Both are difficult to falsify as we cant go back in time reductionist as they focus
on past as important factor but ignores current issues within individuals life that
may play a role doesnt take sufficient account of variations across cultures as
Anderson et al carried out meta-analysis from 52 cultures and found that some
cultures preferred curvy women (little food access) whilst others preferred slim
women (reliable food access).

Research into intense fandom:

Celebrity worship:
Gabriel 348 student PPs given questionnaires measuring self-esteem, then
asked to write essay about fav celeb then asked again to fill out questionnaire =
found those initially scoring low scored higher after essay so associated celebs
characteristics to themselves use of questionnaires may be affected by social
desirability and idealised answers to can lack answers correlation so doesnt
show causal relationship, other variables can affect findings.
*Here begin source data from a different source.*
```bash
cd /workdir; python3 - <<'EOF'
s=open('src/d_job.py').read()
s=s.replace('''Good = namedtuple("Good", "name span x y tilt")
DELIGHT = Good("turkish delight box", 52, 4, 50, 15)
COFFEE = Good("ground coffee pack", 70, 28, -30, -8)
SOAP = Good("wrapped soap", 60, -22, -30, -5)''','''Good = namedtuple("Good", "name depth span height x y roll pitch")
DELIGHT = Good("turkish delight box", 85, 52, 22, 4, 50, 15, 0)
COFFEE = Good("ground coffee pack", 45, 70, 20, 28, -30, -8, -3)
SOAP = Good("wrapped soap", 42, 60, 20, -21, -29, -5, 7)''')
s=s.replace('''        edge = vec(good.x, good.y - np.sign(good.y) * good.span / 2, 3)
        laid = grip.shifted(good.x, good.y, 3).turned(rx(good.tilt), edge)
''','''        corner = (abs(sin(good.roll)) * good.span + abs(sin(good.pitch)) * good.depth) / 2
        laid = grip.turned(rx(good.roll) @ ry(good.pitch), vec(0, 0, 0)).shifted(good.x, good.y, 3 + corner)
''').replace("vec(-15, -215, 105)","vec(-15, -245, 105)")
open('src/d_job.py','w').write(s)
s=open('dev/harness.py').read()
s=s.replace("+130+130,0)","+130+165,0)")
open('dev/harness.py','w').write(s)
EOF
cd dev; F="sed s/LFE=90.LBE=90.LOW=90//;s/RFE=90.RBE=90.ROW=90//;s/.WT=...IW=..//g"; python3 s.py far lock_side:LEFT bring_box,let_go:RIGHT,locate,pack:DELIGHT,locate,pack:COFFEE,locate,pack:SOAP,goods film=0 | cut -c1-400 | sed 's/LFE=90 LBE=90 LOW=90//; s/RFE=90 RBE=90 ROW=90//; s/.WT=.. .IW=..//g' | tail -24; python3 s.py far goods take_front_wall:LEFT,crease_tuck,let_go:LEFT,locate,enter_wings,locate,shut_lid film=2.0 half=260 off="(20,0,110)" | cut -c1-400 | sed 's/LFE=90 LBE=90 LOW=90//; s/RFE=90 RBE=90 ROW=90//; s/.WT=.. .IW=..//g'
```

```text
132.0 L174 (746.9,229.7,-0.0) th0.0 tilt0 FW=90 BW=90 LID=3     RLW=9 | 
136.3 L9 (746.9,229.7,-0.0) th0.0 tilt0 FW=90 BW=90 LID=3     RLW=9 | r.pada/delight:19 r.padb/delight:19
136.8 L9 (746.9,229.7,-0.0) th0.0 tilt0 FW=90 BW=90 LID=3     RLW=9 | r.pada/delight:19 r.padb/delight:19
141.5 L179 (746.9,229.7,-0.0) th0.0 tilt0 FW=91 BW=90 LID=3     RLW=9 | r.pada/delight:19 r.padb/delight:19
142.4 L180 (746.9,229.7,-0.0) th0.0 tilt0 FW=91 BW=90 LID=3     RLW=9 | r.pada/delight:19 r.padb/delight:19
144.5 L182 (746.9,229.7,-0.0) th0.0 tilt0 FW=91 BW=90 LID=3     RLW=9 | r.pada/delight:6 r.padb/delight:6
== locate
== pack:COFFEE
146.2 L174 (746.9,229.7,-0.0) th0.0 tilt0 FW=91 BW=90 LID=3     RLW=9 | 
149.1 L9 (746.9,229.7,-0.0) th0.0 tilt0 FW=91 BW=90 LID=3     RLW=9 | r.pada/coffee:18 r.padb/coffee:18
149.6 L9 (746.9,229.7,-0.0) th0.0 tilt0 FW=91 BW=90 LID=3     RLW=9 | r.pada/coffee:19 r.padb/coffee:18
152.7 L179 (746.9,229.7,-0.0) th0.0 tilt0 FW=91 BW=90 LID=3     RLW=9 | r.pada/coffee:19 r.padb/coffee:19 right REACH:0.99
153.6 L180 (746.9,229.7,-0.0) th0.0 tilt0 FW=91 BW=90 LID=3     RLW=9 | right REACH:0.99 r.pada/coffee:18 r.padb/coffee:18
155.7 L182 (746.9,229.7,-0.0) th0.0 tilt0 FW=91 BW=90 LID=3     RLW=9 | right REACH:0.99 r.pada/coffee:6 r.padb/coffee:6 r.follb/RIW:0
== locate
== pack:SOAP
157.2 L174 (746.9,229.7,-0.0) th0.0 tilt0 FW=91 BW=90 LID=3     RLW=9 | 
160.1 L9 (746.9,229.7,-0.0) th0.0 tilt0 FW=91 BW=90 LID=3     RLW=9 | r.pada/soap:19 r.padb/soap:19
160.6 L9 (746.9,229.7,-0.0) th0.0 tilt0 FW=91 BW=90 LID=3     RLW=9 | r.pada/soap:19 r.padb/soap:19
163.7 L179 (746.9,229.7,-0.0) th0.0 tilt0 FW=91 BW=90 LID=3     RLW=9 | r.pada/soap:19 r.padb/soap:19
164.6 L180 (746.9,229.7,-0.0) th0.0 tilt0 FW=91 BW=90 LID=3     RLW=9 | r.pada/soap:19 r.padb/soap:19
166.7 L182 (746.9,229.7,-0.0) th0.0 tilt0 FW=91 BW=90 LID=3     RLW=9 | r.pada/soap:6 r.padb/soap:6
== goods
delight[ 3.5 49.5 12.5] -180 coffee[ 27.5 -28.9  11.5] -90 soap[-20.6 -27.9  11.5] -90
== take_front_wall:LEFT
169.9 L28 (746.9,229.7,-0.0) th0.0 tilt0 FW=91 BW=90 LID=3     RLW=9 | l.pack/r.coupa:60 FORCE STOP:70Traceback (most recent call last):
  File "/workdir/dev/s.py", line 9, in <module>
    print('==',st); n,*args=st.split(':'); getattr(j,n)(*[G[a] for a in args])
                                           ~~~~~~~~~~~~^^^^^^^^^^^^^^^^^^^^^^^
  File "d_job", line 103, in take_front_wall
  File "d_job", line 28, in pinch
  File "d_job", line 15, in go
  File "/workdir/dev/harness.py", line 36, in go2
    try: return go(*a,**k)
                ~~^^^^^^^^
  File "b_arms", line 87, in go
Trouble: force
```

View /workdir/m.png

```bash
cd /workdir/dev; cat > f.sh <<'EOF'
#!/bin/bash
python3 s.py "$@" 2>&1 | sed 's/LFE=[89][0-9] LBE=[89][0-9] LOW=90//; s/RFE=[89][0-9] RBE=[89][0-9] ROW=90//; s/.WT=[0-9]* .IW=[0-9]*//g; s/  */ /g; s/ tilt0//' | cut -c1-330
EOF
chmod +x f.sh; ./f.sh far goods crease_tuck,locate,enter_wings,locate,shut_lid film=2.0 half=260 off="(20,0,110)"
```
Fuji et al looked at those with erotomania (those convinced that a stranger is in
love with them) and found they suffered from cognitive deficits and lacked
flexibility in their thinking but mild forms may be beneficial as Larsen found it
provided youngsters with attitudinal and behavioural examples Houran et al
showed those who engage in celeb worship dont perceive clear boundaries
between themselves and others as they fail to distinguish between emotions and
thoughts.
Kennedys characteristics of sufferers include absence of: partner, full-time job,
often have mental disorders, 75% female Cheng + Yue: carried out telephone
survey of 833 Chinese teens and found that idol worship was associated with lower
levels of work/study and lower self-esteem and less successful identity
achievement.
Celebrity stalking:
Kamphius + Emmelkamp: wanted to review demographic and clinical traits of
stalker and the psychological impact on victim of stalker = carried out metaanalysis = found different types of stalkers (erotomatic, obsessional, resentful,
predatory, psychotic) and no link between celebrity stalking and risk of violence)
research can lead to formation of effective therapies and instances can be
prevented through utilisation of counselling to promote more satisfactory
relationship conclusions.
Mullen looked at 20,000 incidents of stalking British Royal Family and found 80%
were psychotic so celeb stalking is a separate phenomenon.
McCutcheon et al: developed Obsessive Rational Intrusion and Celebrity Stalking
Scale to measure celeb stalking and factor analysis found two subscales: persistent
pursuit and threat found to be valid and reliable and uses indirect measurements
so free from social desirability bias.
Bartholomew + Horowitz: proposed model of adult attachment styles based on
individual workings of selves and others one of these is pre-occupied attachment
style which has been linked to celeb stalking as they have a negative self-model
and positive other-model Meloy claims that celeb stalking happens b/c they
overvalue others and perceive contact wit celebs will indicate they are acceptable
and valued, challenging their negative views of self.